現実の世界

朝になった。サクラは、ベッドから這い出ると、なぜか外の様子がいつもと違うような気がした。だけど、きっと気のせいだ。

しかし、その日から、世界は、本当に魔法のない世界になっていた。

サクラは、数日過ごすと、むしろ今までがおかしかったし、夢だったのだとそう思った。魔法なんて、そんなの馬鹿げている。現実じゃない。

そう、現実ではなかったんだ。

だけど、あのリアルな夢は、本当にすごかったなと、サクラは、今では自分を誇る気持ちのほうが強かった。夢の魔法界では、自分は落ちこぼれだったけどね。

そんな思いで、中学1年生の半ばまで過ごしていると、学校の帰り道に、奇妙な子供に出会った。
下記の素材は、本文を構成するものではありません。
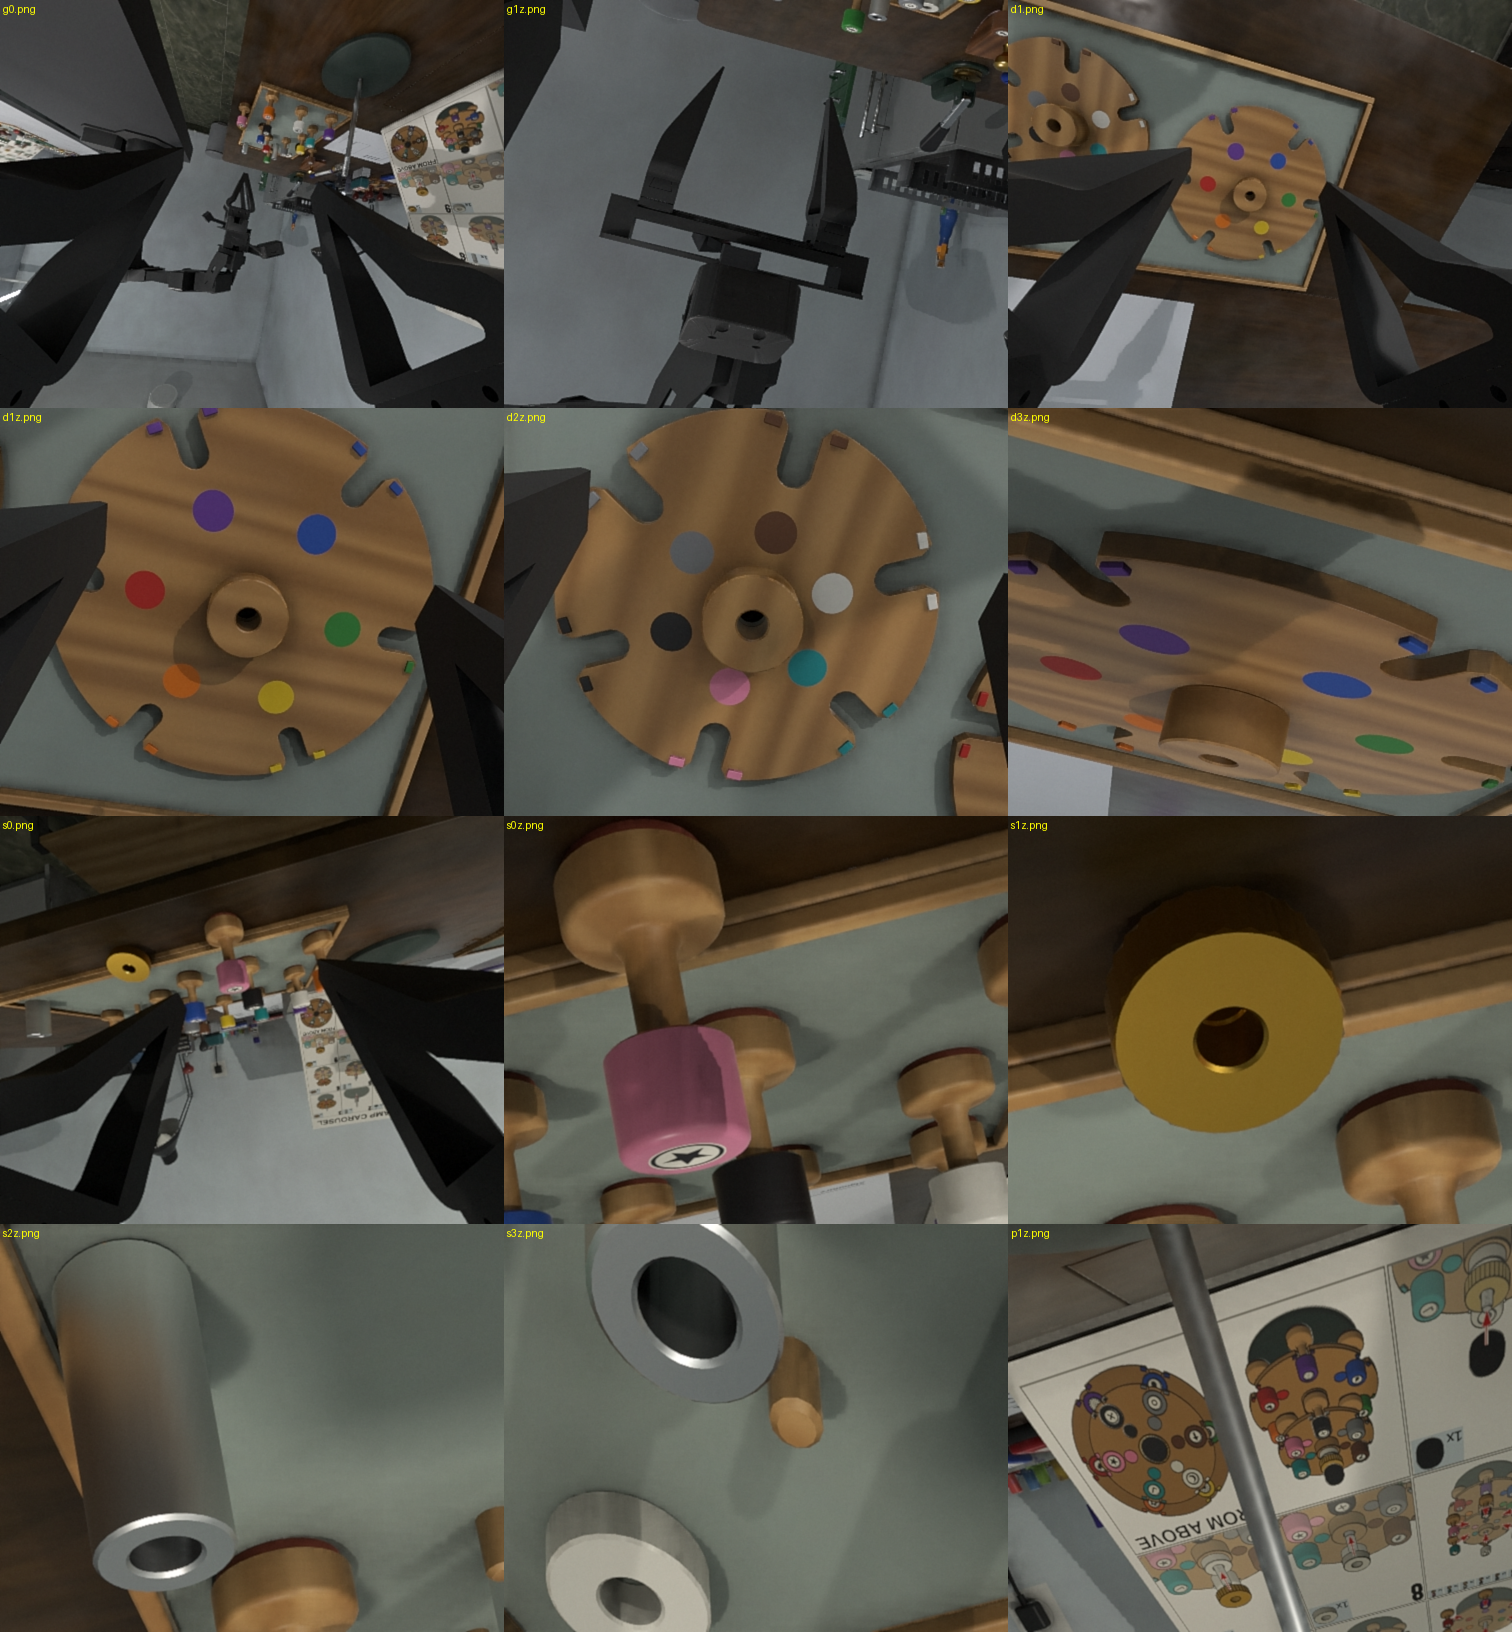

年齢は、6,7歳くらいだろうか。しかし、なんだろう、あの服装は。薄汚れていて、まるで、まるで現代では存在しない戦争孤児か、大昔の人のように見えた。今の世界には、戦争もなく、とても平和で、貧困もないし、家庭に事情がある子供たちは、ちゃんとした完全なケアを受けていて、差別もなかった。

だからこそ、こんな時代に、あの子は変だ。一人でフラついて、ボロを着て、そして、なぜか手を空にかかげている。

サクラは、その子に、声をかけてみることにした。

「君、大丈夫?」

「...」

返事はない。無愛想な子だなとサクラは思った。しかし、この年頃の子は、ほとんどはこんな感じだったか。初対面では、ほとんど喋らないが、一度気を許した相手には、饒舌だったりする不思議。難しい年頃なのかね。自分にも、恥ずかしながらそういう時期があったんだ。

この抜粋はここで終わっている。